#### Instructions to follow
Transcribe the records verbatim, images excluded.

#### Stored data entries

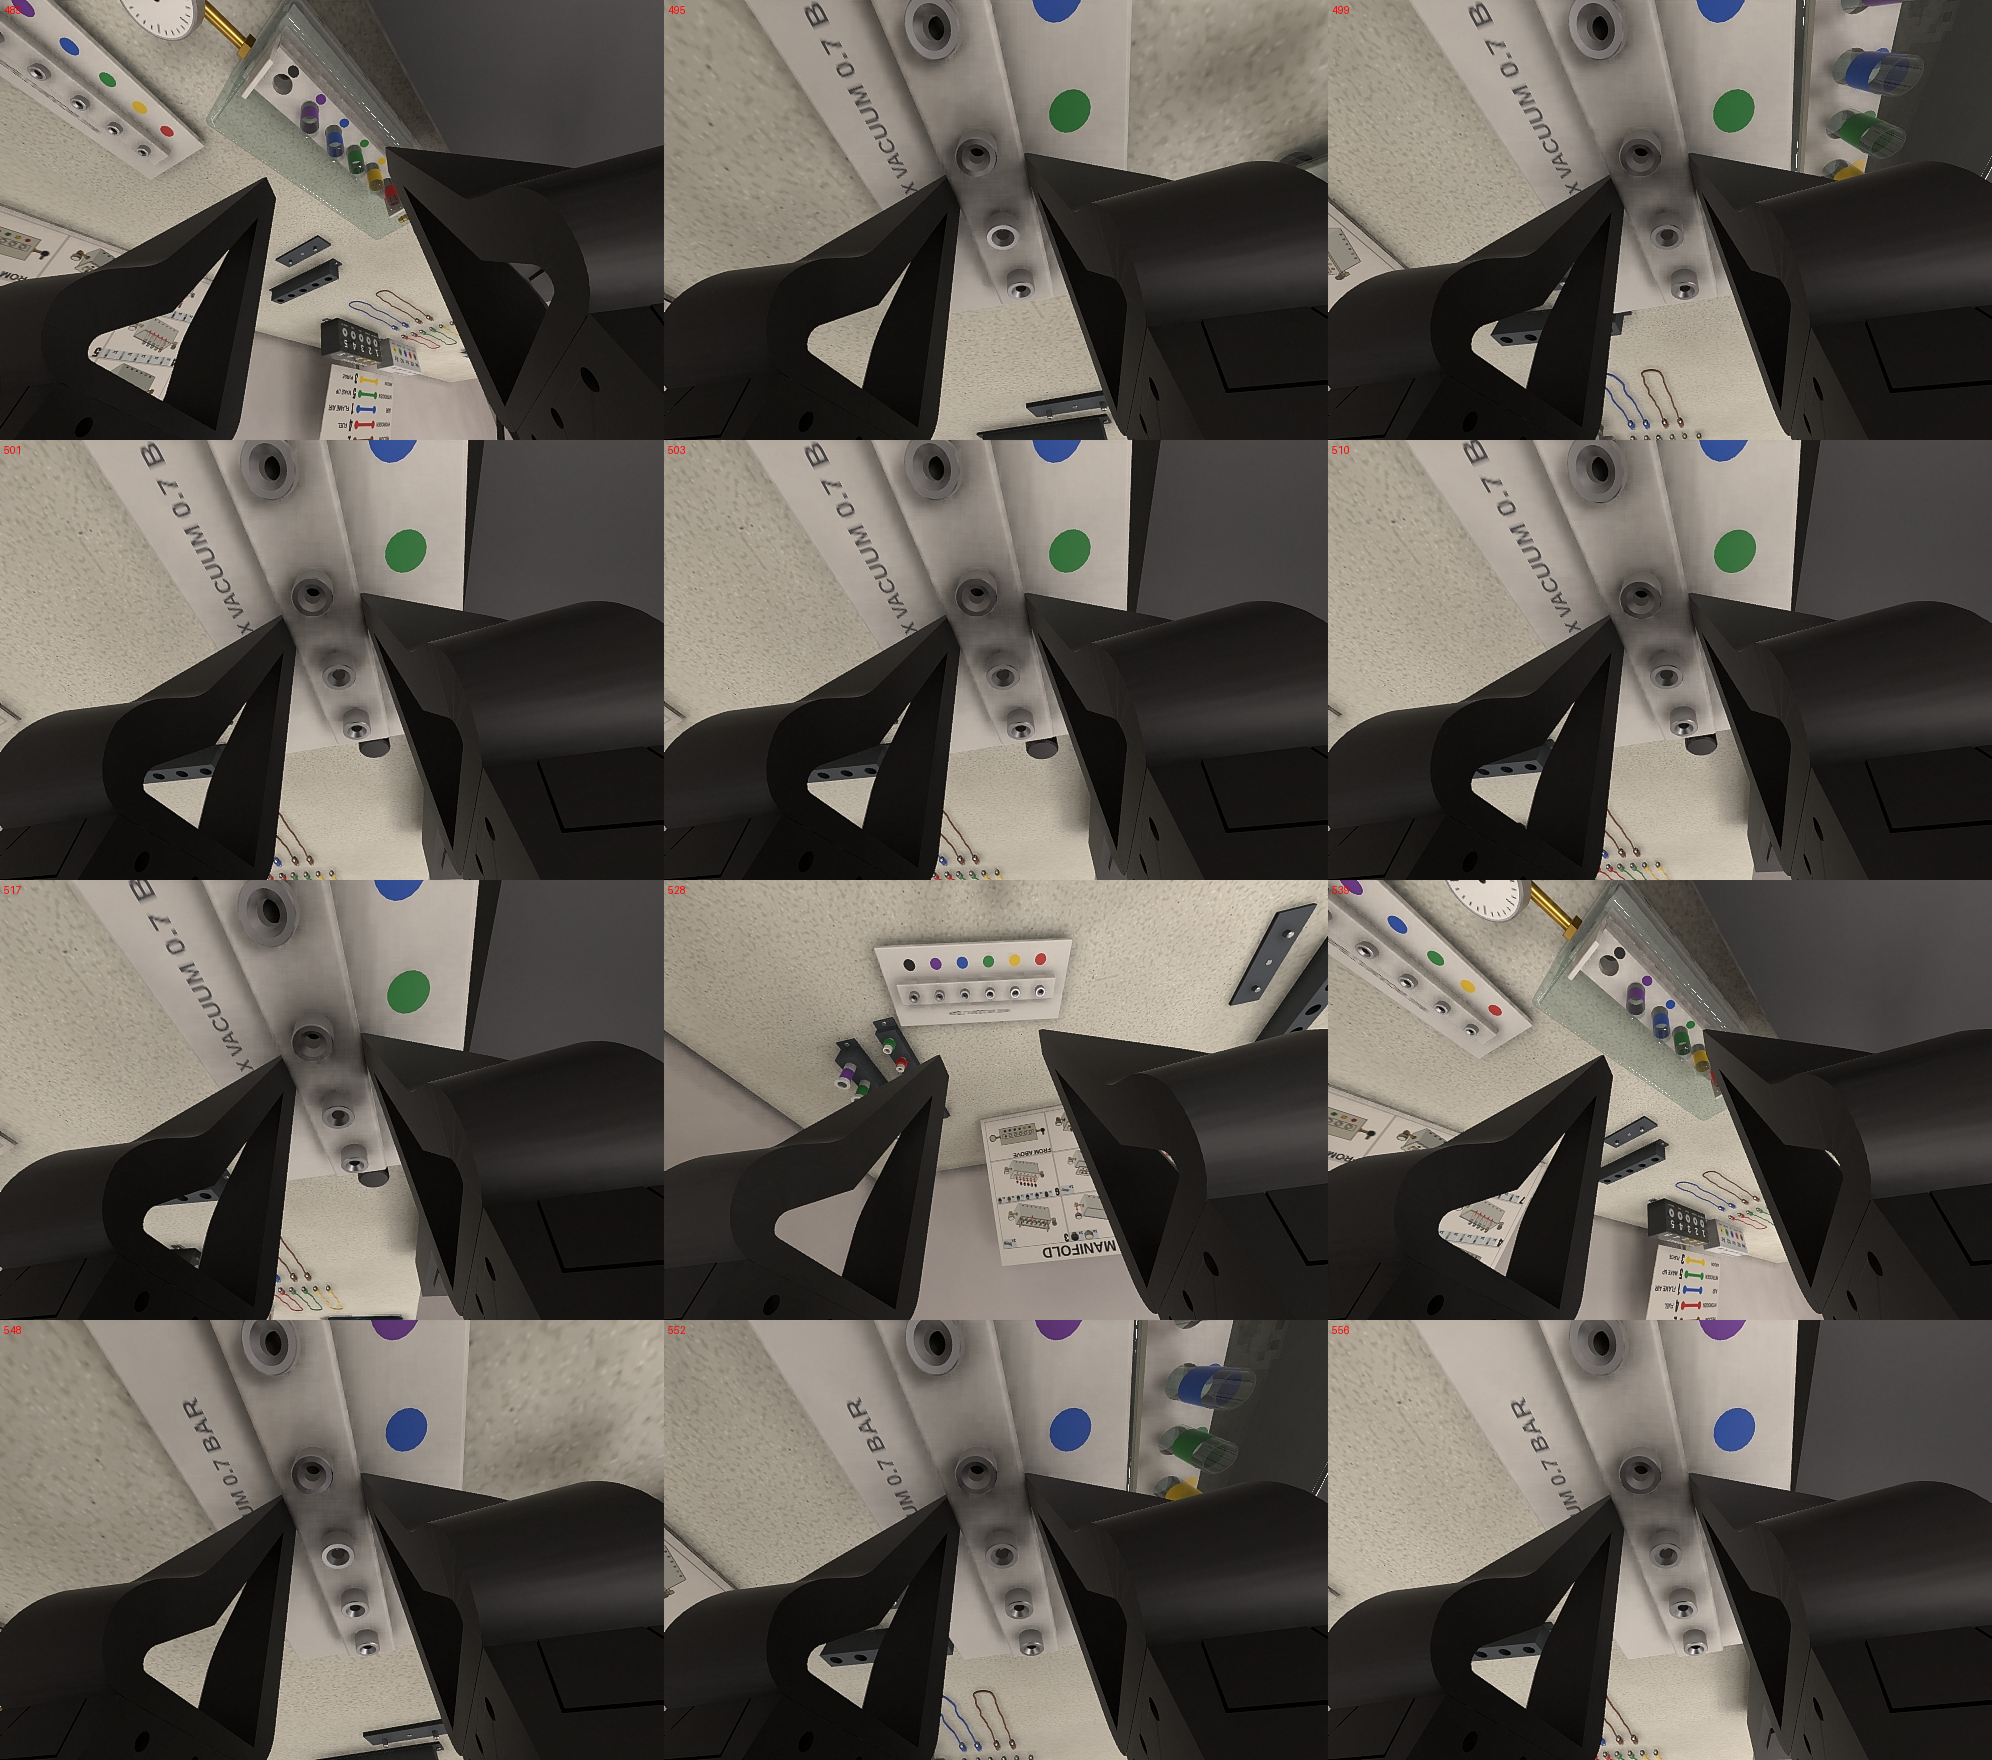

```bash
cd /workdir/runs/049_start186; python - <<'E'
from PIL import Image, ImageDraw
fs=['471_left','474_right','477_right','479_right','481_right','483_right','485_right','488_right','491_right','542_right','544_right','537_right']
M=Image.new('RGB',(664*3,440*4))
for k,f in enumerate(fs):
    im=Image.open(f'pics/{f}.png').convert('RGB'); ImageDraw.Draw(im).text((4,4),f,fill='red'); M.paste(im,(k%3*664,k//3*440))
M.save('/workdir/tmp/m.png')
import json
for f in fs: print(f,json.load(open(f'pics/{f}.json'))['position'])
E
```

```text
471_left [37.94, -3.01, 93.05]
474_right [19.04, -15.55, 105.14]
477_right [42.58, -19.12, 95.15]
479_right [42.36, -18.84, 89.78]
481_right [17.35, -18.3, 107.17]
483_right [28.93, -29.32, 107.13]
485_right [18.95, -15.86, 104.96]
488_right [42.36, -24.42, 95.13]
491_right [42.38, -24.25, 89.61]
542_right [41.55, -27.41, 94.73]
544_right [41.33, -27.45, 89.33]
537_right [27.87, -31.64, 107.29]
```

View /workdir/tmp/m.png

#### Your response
```bash
cd /workdir/runs/049_start186; python - <<'E'
from PIL import Image, ImageDraw
fs=['471_left','474_right','477_right','479_right','481_right','483_right','485_right','488_right','491_right','542_right','544_right','537_right']
M=Image.new('RGB',(664*3,440*4))
for k,f in enumerate(fs):
    im=Image.open(f'pics/{f}.png').convert('RGB'); ImageDraw.Draw(im).text((4,4),f,fill='red'); M.paste(im,(k%3*664,k//3*440))
M.save('/workdir/tmp/m.png')
import json
for f in fs: print(f,json.load(open(f'pics/{f}.json'))['position'])
E
```

```text
471_left [37.94, -3.01, 93.05]
474_right [19.04, -15.55, 105.14]
477_right [42.58, -19.12, 95.15]
479_right [42.36, -18.84, 89.78]
481_right [17.35, -18.3, 107.17]
483_right [28.93, -29.32, 107.13]
485_right [18.95, -15.86, 104.96]
488_right [42.36, -24.42, 95.13]
491_right [42.38, -24.25, 89.61]
542_right [41.55, -27.41, 94.73]
544_right [41.33, -27.45, 89.33]
537_right [27.87, -31.64, 107.29]
```

View /workdir/tmp/m.png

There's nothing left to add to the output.